According to Wolfram Alpha the inverse transform is, $2^{-n - 2} \cdot(5 - 3 \cdot (-1)^n)$. However, I cannot show why this is true. Could someone please guide me?

  • $\begingroup$ Homework? Generally you transform the right hand side into a sum of terms that match a table of inverse z transforms (like this one: pfister.ee.duke.edu/courses/ece485/z_trans_table.pdf) using partial fraction expansion, then you write out the time-domain expression by inspection. $\endgroup$
    – TimWescott
    Commented Oct 6, 2020 at 15:11
  • $\begingroup$ You cannot find an inverse Z-transform unless the Region of Convergence (ROC) is also specified. There are causal and non-causal discrete-time sequences that has the same given Z-transform Y(z). So you must also know whether y[n] is causal or not before getting the inverse Z-transform. $\endgroup$
    – Fat32
    Commented Oct 6, 2020 at 16:18
  • $\begingroup$ @Fat32 if it's a practical application, and the poles are inside the unit circle, it's a causal system and stable.
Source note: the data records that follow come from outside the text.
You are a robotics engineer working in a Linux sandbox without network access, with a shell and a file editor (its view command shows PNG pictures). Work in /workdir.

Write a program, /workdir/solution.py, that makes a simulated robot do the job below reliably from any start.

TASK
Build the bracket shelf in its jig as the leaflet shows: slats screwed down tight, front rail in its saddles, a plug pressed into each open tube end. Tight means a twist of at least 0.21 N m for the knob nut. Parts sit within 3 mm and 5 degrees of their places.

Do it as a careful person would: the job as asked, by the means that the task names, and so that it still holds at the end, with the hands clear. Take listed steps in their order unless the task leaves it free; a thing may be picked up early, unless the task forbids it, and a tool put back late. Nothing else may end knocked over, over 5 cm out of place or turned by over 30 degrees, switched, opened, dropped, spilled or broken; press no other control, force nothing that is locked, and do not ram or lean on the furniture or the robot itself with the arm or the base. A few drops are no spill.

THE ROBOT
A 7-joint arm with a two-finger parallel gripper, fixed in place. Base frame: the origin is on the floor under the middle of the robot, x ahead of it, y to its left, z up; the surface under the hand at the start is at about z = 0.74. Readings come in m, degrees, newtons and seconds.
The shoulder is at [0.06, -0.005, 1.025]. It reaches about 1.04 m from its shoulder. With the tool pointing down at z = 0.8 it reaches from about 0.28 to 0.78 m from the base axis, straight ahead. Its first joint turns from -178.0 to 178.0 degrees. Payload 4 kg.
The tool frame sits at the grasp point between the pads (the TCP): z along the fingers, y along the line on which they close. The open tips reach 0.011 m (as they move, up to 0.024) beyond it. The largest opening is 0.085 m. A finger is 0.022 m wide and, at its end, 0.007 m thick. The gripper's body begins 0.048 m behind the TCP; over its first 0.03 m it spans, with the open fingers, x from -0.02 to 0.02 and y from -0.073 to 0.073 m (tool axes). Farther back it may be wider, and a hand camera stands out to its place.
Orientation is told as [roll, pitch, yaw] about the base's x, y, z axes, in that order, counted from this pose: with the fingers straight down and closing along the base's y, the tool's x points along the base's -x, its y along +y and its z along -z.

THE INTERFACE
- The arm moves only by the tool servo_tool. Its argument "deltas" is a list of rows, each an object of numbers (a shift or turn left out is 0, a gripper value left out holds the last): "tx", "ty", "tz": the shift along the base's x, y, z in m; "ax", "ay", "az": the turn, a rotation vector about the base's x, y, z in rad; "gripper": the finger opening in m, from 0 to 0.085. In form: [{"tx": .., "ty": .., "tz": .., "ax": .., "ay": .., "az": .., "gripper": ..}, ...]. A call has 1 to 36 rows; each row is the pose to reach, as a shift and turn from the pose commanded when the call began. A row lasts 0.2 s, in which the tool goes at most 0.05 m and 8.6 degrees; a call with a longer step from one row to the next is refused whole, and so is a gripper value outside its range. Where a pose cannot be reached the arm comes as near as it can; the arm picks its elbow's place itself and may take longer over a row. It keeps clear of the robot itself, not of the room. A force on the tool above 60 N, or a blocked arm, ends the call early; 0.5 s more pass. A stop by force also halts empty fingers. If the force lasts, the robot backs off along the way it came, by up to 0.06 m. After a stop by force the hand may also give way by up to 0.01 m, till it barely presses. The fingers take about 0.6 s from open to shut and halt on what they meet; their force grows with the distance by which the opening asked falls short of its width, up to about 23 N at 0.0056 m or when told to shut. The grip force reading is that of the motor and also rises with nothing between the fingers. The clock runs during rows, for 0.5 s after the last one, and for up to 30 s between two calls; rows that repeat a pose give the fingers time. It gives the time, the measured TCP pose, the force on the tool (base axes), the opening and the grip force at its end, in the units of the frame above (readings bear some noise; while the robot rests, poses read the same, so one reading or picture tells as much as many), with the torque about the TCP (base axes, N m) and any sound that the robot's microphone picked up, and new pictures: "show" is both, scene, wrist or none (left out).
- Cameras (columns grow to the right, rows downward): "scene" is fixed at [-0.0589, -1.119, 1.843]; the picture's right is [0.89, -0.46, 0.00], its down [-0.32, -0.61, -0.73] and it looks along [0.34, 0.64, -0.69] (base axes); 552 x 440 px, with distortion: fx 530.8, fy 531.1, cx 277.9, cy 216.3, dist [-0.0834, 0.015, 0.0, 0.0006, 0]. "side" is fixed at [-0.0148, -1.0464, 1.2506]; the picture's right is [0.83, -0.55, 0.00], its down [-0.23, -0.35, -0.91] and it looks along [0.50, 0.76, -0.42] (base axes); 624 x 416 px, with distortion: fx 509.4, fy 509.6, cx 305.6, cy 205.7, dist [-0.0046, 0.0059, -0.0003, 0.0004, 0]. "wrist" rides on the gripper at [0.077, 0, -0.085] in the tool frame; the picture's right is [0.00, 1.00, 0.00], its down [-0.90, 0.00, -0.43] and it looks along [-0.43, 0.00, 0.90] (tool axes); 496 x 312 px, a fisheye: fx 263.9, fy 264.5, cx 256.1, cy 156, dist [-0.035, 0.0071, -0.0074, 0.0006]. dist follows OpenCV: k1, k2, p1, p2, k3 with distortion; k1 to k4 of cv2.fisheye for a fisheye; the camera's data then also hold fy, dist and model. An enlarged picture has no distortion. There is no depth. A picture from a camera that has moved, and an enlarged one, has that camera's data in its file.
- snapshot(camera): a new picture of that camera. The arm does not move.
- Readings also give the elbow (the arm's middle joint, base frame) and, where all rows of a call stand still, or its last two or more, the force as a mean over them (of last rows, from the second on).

I suppose there are systems that are reasonable to model as both unstable and noncausal, but I can't even think of a silly example. $\endgroup$
    – TimWescott
    Commented Oct 6, 2020 at 23:15

1 Answer 1


Using binomial formulas one easily gets $$ Y(z)=\frac{\frac12+z^{-1}}{1-\frac14z^{-2}} =(\tfrac12+z^{-1})\sum_{k=0}^\infty 2^{-2k}z^{-2k}. $$ Now compare to the coefficients in $Y(z)=\sum_{n=0}^\infty y_nz^{-n}$ for $n=2k$ and $n=2k+1$, even and odd indices.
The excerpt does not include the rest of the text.